The transmembrane domain region of the beta subunit of the organic solute transporter alpha‐beta is essential for heterodimerization with the alpha subunit

The organic solute transporter alpha‐beta (Ostα‐Ostβ) is a bile acid transporter in the small intestine that participates in their enterohepatic circulation. Because bile acids are required for intestinal lipid absorption, this transporter is thought to play a key role in lipid homeostasis. Ostα‐Ostβ consists of two subunits that heterodimerize to generate transport activity, and has a structure resembling GPCR‐RAMP complexes: namely, a predicted seven transmembrane (TM) domain protein Ostα, and a single TM domain protein Ostβ. In order to gather biomolecular information potentially useful for inhibiting this transporter, mutagenesis studies investigated the role of Ostβ in generating transport activity.
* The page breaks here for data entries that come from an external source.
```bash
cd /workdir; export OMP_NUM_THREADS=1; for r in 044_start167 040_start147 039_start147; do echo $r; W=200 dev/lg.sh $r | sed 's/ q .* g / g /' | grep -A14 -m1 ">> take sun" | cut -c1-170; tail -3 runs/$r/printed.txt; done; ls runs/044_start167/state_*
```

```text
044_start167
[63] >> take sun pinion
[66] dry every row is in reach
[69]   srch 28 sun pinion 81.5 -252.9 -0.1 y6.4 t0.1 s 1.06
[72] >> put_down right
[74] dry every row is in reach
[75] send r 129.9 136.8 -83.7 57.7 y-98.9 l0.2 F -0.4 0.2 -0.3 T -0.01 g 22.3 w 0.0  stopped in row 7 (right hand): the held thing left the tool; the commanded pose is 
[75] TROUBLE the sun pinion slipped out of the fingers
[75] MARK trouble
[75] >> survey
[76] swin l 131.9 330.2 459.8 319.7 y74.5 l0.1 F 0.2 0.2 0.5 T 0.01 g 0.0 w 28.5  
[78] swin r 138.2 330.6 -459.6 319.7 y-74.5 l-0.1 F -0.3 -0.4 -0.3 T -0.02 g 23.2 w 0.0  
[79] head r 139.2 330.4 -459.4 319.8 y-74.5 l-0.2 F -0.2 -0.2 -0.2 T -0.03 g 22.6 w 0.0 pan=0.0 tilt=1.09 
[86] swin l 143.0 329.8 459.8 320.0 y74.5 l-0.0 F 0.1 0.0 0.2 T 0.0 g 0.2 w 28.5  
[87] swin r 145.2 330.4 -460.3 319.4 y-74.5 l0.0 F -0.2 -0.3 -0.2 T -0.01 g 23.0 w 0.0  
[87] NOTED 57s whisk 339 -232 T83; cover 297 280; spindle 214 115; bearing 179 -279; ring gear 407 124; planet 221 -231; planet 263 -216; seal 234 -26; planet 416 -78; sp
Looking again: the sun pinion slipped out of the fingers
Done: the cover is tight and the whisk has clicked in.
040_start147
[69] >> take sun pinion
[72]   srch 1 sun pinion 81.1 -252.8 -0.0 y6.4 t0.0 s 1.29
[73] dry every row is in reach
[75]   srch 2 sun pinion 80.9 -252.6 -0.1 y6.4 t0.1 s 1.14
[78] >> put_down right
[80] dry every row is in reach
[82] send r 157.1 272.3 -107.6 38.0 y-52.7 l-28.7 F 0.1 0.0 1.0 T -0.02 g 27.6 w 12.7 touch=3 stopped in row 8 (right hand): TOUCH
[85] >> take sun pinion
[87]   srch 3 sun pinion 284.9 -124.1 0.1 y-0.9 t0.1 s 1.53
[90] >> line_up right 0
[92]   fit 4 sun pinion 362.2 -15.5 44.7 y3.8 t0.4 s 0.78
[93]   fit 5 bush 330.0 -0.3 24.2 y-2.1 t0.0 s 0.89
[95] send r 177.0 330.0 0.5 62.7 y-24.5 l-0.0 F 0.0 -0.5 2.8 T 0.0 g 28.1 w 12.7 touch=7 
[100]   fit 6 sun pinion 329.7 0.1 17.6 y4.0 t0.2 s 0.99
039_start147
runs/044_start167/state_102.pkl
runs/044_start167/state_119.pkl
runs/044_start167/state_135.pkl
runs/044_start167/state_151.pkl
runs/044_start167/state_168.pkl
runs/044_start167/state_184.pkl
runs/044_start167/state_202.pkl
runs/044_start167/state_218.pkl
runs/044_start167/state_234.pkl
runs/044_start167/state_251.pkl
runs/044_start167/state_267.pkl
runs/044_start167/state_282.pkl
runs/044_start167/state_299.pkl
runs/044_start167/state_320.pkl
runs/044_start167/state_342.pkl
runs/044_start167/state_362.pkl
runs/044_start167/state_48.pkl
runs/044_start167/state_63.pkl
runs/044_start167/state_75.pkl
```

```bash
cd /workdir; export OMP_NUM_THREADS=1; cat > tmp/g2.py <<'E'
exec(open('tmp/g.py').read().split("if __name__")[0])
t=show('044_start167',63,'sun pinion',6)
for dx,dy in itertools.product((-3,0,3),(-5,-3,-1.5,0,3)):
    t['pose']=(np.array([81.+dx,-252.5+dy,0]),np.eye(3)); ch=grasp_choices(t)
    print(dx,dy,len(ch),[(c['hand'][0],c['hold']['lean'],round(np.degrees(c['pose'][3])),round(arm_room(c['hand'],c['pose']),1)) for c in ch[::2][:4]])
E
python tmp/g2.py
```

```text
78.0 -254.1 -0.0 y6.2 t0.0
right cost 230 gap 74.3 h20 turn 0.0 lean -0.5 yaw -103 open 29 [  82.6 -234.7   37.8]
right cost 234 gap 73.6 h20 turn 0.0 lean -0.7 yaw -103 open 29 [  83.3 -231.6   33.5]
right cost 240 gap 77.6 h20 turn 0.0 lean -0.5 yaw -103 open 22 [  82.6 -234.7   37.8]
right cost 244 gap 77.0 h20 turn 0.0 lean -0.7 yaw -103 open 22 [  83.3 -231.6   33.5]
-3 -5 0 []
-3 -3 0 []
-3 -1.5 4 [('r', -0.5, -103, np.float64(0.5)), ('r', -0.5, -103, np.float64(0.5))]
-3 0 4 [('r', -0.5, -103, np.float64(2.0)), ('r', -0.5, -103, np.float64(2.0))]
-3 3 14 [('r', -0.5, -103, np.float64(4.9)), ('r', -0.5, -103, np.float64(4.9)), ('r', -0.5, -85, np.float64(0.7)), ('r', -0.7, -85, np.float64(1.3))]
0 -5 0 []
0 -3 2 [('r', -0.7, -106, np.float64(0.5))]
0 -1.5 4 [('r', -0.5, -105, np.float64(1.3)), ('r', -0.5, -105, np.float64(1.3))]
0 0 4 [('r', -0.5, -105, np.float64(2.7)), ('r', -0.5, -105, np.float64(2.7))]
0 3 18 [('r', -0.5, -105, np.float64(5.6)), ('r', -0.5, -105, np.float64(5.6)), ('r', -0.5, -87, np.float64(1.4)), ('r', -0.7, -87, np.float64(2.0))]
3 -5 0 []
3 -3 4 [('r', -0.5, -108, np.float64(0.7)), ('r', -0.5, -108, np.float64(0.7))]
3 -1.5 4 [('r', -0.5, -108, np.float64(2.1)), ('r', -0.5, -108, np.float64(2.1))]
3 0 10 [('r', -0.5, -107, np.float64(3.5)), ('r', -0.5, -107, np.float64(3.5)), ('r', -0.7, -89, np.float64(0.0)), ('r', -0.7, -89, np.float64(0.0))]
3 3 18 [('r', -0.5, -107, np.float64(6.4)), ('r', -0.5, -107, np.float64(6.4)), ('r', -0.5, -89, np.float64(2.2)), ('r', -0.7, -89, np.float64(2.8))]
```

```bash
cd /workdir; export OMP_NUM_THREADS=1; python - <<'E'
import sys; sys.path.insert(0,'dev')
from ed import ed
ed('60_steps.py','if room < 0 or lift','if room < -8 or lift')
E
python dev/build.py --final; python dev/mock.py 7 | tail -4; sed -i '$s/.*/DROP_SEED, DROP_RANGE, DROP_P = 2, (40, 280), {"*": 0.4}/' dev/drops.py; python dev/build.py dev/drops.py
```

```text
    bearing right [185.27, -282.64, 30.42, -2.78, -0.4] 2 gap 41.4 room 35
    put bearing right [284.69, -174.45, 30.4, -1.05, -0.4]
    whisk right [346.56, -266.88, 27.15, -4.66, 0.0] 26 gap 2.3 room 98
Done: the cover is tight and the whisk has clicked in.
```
Ostα and various Ostβ constructs were expressed in HEK293 cells, and the function and localization of the resultant complexes was assessed. When the Ostβ TM domain was deleted yielding Ostβ Δ34–53 , functional activity was lost. In turn, bimolecular fluorescence complementation (BiFC) analysis revealed that a peptide consisting of only the Ostβ TM domain region, Ostβ 29–53 , was sufficient for interaction with Ostα. Furthermore, mutagenesis of the highly conserved tryptophanasparagine (WN34‐35) sequence at the predicted start of Ostβ's TM helix abolished interaction with Ostα. Taken together, these results demonstrate that the TM domain region of Ostβ is essential for heterodimerization with Ostα.